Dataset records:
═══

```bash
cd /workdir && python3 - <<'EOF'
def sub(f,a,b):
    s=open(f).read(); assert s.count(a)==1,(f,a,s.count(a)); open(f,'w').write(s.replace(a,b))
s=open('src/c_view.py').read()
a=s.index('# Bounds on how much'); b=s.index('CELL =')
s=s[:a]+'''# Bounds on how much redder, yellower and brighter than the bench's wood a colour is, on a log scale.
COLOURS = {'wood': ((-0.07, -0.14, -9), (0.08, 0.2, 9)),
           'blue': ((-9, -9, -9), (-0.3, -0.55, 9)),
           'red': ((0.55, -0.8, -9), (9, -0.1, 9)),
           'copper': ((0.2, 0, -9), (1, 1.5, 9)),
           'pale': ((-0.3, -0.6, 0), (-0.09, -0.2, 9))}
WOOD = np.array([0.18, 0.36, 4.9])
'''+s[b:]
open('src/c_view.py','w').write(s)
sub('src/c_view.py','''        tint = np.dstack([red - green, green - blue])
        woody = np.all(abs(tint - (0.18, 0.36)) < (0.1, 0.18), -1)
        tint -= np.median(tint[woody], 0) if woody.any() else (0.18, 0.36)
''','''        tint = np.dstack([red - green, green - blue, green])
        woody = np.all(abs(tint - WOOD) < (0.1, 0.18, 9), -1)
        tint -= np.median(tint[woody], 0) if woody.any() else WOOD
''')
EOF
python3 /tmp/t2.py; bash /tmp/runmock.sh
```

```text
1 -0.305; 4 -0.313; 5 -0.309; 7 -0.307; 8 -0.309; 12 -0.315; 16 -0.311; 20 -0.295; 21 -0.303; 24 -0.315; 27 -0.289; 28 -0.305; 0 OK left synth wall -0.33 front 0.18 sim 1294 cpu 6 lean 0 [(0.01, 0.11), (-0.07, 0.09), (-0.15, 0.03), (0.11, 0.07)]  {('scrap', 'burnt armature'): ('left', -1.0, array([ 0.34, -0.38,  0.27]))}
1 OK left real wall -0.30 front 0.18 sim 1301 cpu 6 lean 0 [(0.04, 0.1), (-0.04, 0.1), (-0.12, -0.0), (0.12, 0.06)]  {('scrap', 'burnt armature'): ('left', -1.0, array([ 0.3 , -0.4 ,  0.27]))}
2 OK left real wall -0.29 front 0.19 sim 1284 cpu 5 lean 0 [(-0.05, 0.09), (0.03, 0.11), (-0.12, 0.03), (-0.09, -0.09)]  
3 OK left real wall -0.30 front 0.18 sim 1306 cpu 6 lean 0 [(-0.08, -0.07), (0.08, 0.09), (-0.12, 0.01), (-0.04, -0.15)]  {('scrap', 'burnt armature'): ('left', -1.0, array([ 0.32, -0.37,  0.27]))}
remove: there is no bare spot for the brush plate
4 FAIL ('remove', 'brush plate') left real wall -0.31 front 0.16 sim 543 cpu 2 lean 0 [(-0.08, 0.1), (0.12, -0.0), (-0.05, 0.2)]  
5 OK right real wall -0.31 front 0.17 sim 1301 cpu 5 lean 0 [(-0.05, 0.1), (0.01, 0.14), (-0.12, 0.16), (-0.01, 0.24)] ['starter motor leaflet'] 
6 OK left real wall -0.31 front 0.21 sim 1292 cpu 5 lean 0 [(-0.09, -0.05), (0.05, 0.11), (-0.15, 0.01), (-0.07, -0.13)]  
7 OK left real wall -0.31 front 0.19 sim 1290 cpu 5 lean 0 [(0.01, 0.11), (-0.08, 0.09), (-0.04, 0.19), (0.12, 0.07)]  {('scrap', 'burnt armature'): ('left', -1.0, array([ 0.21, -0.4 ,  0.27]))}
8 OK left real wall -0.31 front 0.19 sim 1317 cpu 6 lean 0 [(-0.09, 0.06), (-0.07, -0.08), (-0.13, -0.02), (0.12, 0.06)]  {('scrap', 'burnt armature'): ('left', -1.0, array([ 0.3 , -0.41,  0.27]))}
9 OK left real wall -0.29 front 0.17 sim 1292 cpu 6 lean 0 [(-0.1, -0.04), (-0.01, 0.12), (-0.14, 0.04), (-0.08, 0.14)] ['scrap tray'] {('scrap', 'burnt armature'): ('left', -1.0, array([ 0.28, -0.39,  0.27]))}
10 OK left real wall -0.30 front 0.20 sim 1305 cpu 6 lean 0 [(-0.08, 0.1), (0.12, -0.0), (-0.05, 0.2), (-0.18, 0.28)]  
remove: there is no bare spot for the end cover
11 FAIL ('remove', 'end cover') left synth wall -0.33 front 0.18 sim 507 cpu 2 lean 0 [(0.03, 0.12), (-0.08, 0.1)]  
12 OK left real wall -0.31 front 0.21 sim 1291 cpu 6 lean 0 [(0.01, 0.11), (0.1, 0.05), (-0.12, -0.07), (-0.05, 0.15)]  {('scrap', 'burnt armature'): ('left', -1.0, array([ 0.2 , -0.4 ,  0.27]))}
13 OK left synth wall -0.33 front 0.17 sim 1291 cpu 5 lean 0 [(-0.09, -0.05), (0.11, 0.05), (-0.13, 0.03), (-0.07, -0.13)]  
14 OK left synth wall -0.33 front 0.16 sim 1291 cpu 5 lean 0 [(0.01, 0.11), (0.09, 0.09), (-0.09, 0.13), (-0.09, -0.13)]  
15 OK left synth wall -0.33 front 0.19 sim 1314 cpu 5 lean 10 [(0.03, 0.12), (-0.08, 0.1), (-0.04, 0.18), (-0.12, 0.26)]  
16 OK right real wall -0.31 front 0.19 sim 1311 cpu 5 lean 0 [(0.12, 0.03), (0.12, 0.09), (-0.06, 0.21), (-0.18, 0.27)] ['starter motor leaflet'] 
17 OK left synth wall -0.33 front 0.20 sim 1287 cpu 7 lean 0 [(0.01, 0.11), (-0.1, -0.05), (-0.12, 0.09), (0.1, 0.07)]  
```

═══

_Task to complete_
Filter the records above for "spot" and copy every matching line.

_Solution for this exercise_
remove: there is no bare spot for the brush plate
remove: there is no bare spot for the end cover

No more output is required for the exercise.